И вот после этого краха идей оказалось, что есть что-то, кроме идей,— безыдейная, дурацкая (с точки зрения всех умников), бессмысленная доброта вернула ему веру в жизнь, в человека, в Бога.
Идей было много, а зло одно. Так же, как и настоящее Добро. И то и другое безыдейно-бытийственно. И оказывается, человеку гораздо легче переменить идеи и убеждения, чем преобразиться. А главная задача только и единственно в этом.
Какая идея виновата во всех ужасах XX века?
Может быть, никакая в отдельности. Виновато самодовольство идей. Нарушение духовной иерархии. Обезумевший разум, поставивший себя на высшее место — на место Высшего.

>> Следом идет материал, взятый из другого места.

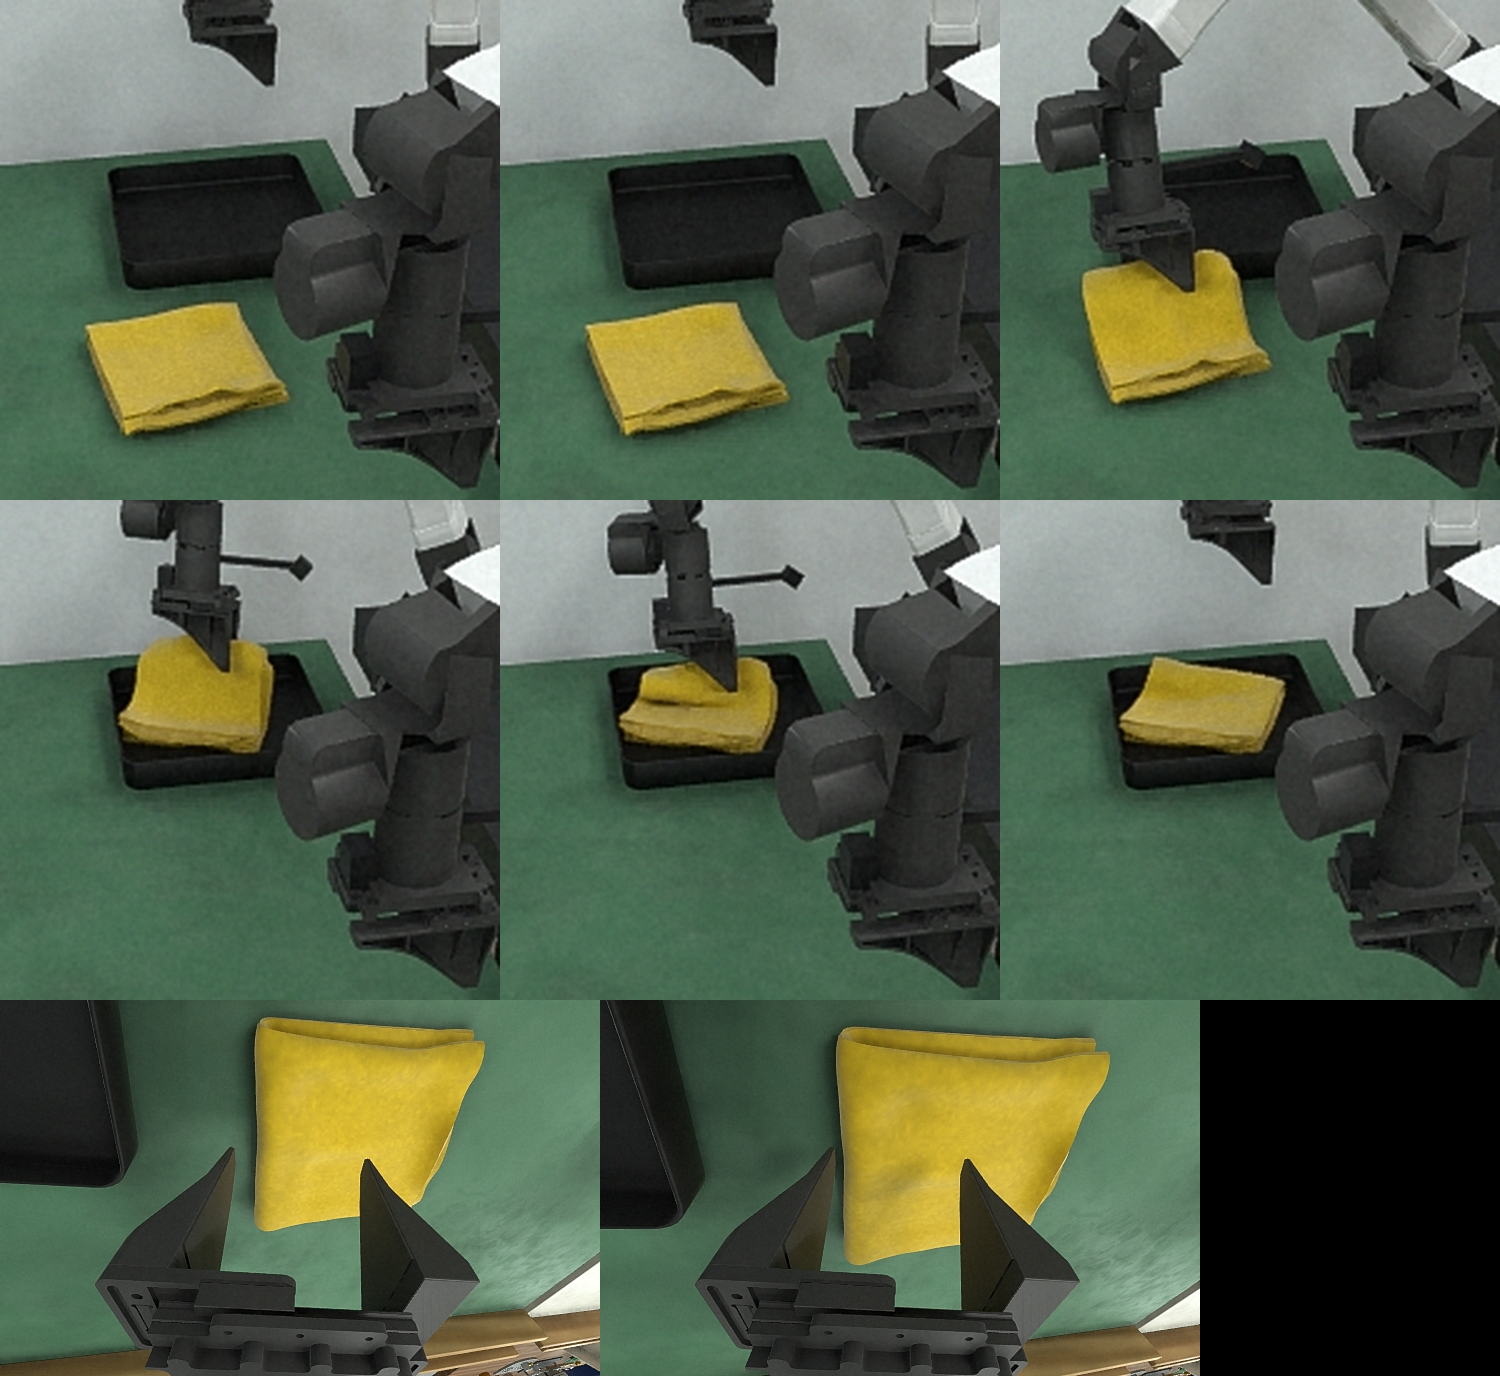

Разум, подменяющий собой живую реальность. Бестрепетный разум — вот кто во всем виноват. И назовется ли он идеей классовой исключительности, или расовой, или исключительности религиозной — это все равно.
Противостоять идее может не другая идея, а совсем иной бытийственный уровень. Если этот уровень не достигнут, то обладатели самых блистательных и самых передовых идей, призванных переделать мир и вразумить его, неразумного Зодчего, скатятся к скотству и зверству или погибнут.
Идея теряет всякую нравственную силу, когда становится сладострастноагрессивной. Идеи, которые были такими с самого начала — фашистские,—нравственной силой не обладали никогда. Их сила в развязывании страстей — в причастии буйвола. Такая идея может победить только на короткий срок. Она сама несет в себе свою гибель: раздувает костер ненависти и сгорает.
Чтобы идея уцелела, нужна духовная и нравственная сила, корректирующая идею. Только поддающаяся такой корректировке идея может остаться живой.
Наши отцы и деды были галичев-скими дальтониками, неразумными детьми, обожествившими человеческий разум. Разум вообразил себя всемогущим, хотя не умел видеть ни неба над собой, ни преисподней под собой. Неумение видеть, может быть, и было их главной бедой. Они были ослеплены собственной горячностью.
Можно слепнуть от ненависти, можно — от любви. Но слепота от любви — это тоже слепота. И от нее надо лечиться. Живая идея, как и живая душа, должна уметь выдержать беспощадный свет реальности.
Камо, выносивший невозможные физические муки, света этого вынести не может. А если служители Идеи слепы, то их, как и саму Идею, ждет страшная судьба. И легендарный герой Камо может увидеть перед собой в кривом зеркале фигуру булгаковского Берлиоза (как Иван Карамазов — черта). Берлиоз исповедует те же идеи. Это его, Берлиоза, Камо привел к власти.
И, однако, это еще только слепота. Самодовольная слепота становится пошлостью и все же — еще не сознательным злодейством. Колесо истории подбросило берлиозов и бездомных вверх, а потом сбросило и раздавило. Воланд, подсев к Берлиозу и Бездомному на Патриарших прудах, знает, что Аннушка уже разлила масло, что комсомолка в красной косынке (или человек во френче со знаменитыми усами) непременно отрежет голову, возомнившую, что она и впрямь всему голова. Не знали этого только два слепца. И другие слепцы, певшие хором в домкоме у Швондера.